Mit ihrem Triumph von Peking krönte Schwanitz ihre Karriere - dabei schien ihre Laufbahn im Vorjahr fast beendet. Eine Patellasehnen-Operation verlief "suboptimal", sagte sie. Das linke Knie schwoll nach dem Eingriff immer wieder an und entzündete sich. "Ich hatte Angst, dass ich nie mehr Kugelstoßen kann. Da gehst du als Leistungssportler durch die Hölle, aber Gott sein Dank hat sich alles zum Guten gewendet", sagte Schwanitz.

Doch erst eine Behandlung mit einer radioaktiven Flüssigkeit brachte Besserung. Das in einem Reaktor hergestellte Mittel wurde Schwanitz ins Knie gespritzt und soll Entzündungen entgegen wirken. "Aber das ist nur wenig, ich bin nicht Tschernobyl", sagte sie.

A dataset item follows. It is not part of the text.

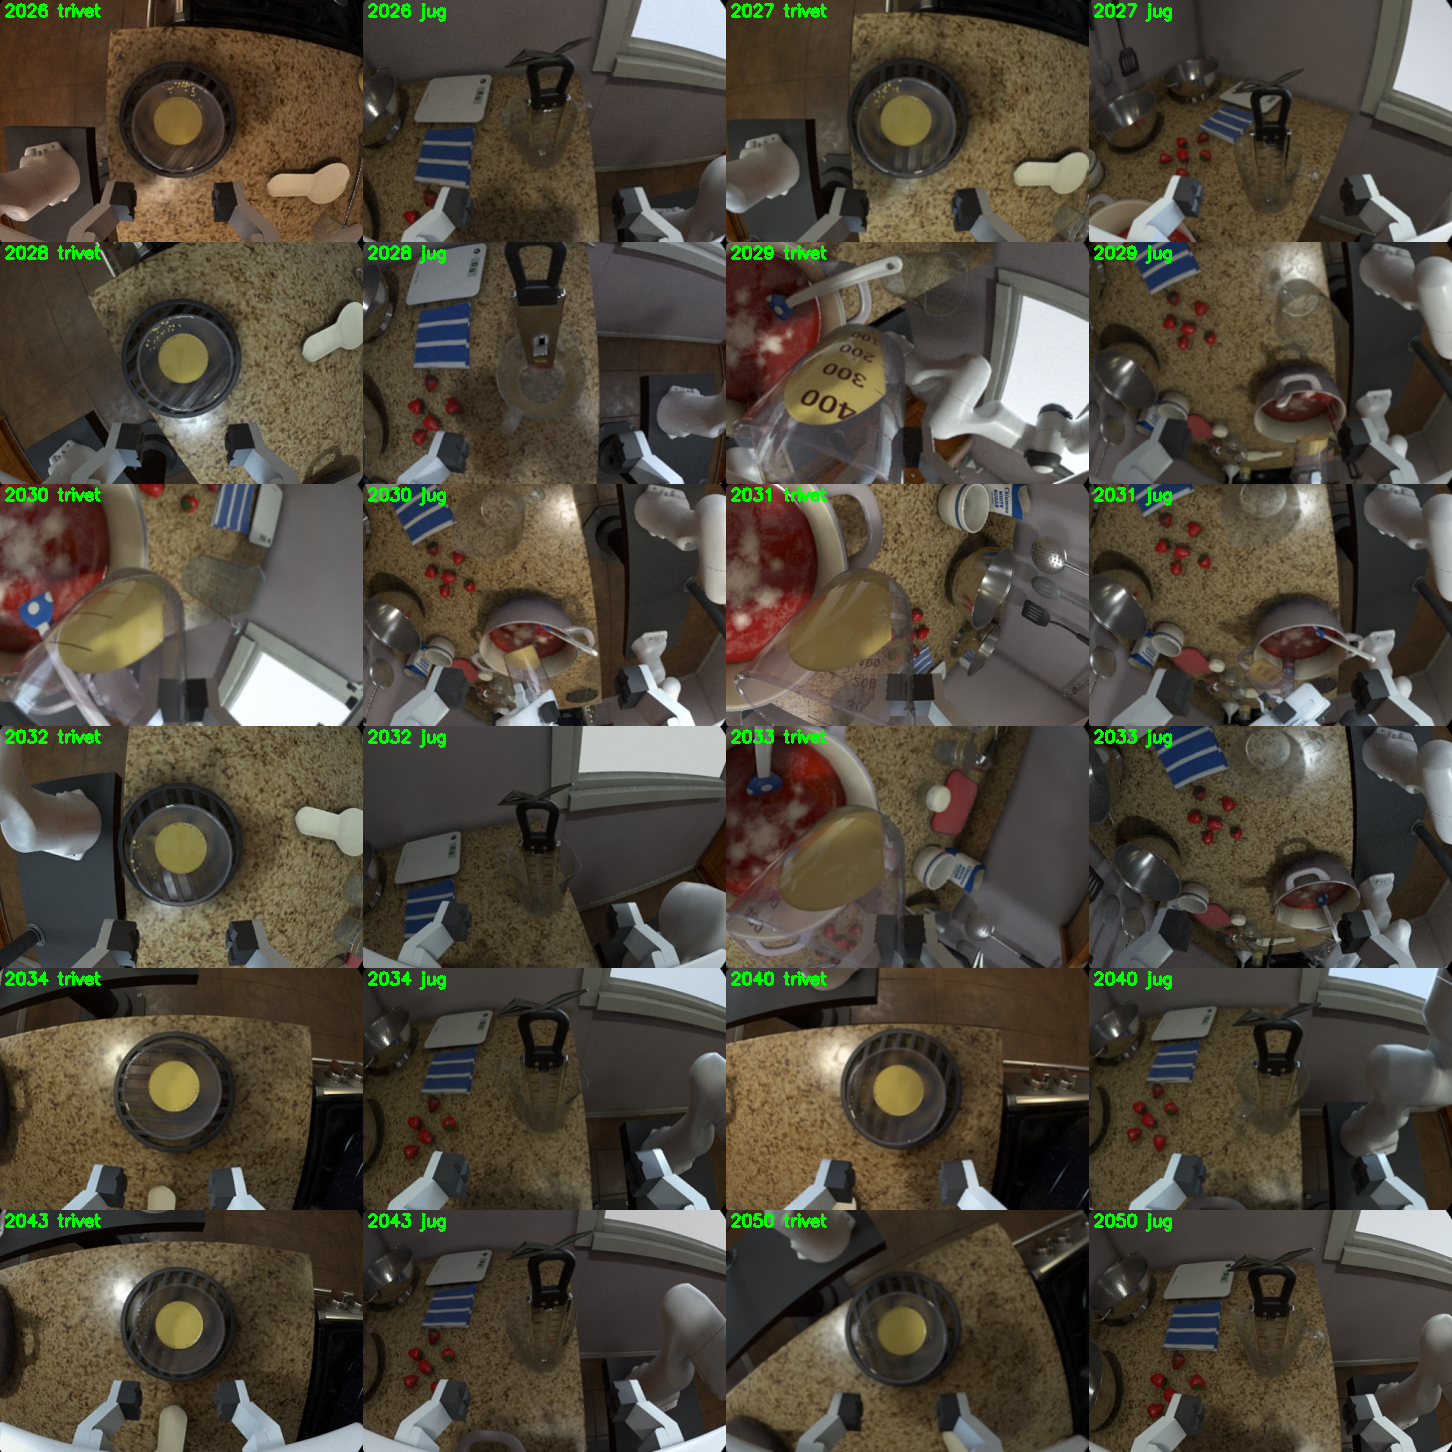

Nach ihrem WM-Sieg macht Schwanitz jetzt sogar richtig Kasse. Für Gold kriegt die Sächsin vom Weltverband IAAF 60.000 Dollar Prämie überwiesen (etwa 54.000 Euro). Zudem ist der Sportsoldatin ihr erster Gesamtsieg in der lukrativen Diamond League eigentlich nicht mehr zu nehmen. Um die 40.000 Dollar (etwa 35.000 Euro) sowie den Diamantpokal dafür kassieren zu können, muss Schwanitz nur noch beim Diamond-League-Finale am 3. September in Zürich antreten. Das sollte für die neue Kugel-Kaiserin von China doch möglich sein.